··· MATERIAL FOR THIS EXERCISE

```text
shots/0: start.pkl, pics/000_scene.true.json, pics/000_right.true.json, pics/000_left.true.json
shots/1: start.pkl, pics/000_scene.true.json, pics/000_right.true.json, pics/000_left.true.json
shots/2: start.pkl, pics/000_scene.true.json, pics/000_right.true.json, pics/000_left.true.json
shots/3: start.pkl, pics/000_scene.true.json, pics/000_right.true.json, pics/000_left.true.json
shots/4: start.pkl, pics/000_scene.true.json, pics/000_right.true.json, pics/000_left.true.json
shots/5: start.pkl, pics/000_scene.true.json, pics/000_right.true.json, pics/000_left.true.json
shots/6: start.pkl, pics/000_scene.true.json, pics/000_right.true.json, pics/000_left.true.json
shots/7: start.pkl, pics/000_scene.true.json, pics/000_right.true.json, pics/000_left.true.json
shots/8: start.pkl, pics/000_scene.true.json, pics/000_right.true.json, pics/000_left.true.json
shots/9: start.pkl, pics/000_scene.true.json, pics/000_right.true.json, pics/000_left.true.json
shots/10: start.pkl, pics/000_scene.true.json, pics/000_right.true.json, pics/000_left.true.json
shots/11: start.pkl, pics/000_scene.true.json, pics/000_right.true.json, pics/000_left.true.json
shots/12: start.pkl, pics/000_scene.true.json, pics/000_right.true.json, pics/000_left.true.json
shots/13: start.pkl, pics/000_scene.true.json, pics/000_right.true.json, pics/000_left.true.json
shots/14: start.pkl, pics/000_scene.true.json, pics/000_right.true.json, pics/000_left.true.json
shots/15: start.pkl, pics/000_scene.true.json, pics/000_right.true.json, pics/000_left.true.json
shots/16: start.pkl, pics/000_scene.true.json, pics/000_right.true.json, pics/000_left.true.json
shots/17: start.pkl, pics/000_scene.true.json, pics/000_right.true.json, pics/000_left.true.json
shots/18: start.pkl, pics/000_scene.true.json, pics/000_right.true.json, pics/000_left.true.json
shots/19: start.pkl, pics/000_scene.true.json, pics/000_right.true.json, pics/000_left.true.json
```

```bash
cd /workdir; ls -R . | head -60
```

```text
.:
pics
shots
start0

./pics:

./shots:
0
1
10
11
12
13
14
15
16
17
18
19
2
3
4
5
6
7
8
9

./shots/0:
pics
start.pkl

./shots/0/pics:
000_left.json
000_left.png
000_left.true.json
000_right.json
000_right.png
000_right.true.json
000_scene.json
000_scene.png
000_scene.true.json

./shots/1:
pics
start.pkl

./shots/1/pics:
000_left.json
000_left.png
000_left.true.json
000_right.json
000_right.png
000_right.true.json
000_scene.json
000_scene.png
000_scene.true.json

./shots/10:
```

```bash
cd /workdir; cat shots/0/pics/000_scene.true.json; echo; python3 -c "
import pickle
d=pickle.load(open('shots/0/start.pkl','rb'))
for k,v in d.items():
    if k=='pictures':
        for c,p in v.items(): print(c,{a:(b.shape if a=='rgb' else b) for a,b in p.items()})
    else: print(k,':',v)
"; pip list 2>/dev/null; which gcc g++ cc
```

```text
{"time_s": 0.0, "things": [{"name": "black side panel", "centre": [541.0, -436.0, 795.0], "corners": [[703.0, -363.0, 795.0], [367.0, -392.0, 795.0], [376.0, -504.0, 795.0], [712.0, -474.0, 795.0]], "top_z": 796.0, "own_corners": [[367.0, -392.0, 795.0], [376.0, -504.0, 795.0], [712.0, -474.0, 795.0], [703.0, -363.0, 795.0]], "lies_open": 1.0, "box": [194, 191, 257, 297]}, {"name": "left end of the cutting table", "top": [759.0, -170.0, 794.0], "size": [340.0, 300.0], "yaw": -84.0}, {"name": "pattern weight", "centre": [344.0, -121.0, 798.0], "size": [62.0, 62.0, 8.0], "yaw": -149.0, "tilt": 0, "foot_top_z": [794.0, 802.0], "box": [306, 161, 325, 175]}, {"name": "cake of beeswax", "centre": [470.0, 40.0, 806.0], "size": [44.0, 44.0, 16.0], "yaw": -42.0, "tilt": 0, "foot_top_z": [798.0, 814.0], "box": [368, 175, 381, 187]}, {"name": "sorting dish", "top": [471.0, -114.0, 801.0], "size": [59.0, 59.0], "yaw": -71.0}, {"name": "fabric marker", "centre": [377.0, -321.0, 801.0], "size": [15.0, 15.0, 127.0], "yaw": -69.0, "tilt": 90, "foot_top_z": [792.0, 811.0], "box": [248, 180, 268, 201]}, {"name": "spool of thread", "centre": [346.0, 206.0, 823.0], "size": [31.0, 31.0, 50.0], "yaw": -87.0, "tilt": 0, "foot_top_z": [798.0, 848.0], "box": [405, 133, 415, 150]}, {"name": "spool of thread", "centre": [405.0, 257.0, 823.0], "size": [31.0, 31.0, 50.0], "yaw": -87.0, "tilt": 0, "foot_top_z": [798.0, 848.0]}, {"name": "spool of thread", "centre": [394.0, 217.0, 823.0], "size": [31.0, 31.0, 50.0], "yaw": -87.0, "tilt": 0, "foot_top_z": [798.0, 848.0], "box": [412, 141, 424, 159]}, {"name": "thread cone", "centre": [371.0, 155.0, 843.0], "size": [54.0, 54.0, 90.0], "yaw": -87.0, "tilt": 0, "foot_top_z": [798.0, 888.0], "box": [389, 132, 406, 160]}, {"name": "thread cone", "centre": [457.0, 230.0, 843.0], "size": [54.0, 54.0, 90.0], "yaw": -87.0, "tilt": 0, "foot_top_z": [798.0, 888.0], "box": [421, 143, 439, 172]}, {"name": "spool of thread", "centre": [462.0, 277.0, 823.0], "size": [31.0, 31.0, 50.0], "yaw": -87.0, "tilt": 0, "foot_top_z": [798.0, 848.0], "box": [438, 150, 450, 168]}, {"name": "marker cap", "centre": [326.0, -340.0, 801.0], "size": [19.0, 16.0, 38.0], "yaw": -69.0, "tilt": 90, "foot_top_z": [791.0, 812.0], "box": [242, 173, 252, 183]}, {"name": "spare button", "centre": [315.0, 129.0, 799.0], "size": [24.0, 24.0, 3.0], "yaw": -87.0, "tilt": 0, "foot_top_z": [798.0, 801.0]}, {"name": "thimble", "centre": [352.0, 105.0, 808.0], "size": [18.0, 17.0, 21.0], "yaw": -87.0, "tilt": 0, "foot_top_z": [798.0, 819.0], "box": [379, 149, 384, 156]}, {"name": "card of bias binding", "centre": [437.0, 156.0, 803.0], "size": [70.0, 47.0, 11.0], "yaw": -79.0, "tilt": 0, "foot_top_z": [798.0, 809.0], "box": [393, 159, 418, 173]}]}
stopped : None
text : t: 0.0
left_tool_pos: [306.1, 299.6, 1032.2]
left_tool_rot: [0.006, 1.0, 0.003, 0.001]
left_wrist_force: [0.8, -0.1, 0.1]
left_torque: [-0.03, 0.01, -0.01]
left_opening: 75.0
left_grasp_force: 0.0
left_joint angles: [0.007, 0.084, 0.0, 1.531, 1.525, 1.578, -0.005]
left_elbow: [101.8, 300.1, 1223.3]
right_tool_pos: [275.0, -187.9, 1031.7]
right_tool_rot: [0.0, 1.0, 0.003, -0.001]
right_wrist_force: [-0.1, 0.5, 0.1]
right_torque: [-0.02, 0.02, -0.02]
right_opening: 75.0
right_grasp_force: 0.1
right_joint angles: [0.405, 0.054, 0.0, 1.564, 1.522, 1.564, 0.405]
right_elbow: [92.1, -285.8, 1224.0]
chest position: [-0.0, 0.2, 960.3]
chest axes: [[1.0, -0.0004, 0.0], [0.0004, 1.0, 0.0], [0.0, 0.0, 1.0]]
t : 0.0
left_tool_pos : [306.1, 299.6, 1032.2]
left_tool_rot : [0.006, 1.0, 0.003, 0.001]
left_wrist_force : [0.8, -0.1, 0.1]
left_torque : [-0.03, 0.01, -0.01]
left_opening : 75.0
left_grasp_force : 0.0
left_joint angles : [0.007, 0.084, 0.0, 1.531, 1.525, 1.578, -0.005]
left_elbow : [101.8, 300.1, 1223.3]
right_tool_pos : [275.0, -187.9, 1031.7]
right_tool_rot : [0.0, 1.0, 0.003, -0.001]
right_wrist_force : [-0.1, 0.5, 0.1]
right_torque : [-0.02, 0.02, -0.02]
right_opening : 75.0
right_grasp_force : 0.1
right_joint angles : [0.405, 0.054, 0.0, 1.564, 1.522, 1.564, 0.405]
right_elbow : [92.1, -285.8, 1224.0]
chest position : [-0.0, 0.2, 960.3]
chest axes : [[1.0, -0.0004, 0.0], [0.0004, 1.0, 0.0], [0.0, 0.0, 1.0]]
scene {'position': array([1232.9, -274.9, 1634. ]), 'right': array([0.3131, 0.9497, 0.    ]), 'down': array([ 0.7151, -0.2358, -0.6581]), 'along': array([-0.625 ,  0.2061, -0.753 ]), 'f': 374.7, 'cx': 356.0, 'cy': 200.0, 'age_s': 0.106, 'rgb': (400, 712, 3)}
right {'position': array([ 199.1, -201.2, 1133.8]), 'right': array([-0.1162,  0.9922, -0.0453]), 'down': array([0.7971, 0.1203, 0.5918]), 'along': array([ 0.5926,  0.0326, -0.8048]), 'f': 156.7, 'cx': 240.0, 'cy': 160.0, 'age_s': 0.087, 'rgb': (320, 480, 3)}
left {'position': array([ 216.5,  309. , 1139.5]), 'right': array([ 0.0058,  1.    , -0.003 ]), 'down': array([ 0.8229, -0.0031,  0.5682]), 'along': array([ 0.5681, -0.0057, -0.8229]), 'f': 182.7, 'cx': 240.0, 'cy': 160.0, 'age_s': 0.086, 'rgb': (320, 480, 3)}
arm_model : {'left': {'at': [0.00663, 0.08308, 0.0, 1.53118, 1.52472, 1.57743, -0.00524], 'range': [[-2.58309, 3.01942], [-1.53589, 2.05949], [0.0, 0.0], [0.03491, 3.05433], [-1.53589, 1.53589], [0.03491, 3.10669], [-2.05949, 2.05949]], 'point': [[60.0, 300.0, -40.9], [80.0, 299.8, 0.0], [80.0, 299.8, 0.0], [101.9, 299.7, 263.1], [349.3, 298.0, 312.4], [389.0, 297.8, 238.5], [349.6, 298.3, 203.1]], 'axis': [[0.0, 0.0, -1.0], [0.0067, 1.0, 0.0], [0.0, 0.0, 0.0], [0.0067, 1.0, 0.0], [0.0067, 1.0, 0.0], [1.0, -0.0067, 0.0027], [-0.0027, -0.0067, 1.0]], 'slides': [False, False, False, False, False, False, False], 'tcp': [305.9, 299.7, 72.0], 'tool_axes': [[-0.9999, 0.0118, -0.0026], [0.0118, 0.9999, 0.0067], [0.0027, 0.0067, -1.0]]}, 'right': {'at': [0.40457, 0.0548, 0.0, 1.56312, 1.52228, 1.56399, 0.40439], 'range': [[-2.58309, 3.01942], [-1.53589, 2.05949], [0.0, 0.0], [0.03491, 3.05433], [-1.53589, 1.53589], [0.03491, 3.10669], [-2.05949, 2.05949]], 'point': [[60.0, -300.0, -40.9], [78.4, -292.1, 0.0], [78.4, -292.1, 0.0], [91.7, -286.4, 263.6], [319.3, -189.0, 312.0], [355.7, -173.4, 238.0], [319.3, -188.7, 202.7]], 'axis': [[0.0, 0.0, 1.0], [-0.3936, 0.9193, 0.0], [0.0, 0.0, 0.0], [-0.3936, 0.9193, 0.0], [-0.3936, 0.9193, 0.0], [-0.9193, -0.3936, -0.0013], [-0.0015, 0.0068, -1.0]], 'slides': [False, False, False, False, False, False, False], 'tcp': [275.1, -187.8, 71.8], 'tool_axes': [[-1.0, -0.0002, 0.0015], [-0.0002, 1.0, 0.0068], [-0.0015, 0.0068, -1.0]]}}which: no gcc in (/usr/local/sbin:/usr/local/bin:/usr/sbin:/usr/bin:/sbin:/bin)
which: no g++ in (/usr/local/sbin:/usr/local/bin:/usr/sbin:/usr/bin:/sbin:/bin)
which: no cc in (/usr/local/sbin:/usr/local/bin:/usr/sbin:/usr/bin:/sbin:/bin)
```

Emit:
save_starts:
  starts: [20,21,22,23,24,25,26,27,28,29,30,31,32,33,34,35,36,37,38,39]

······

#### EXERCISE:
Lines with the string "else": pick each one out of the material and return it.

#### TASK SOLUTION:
        for c,p in v.items(): print(c,{a:(b.shape if a=='rgb' else b) for a,b in p.items()})
    else: print(k,':',v)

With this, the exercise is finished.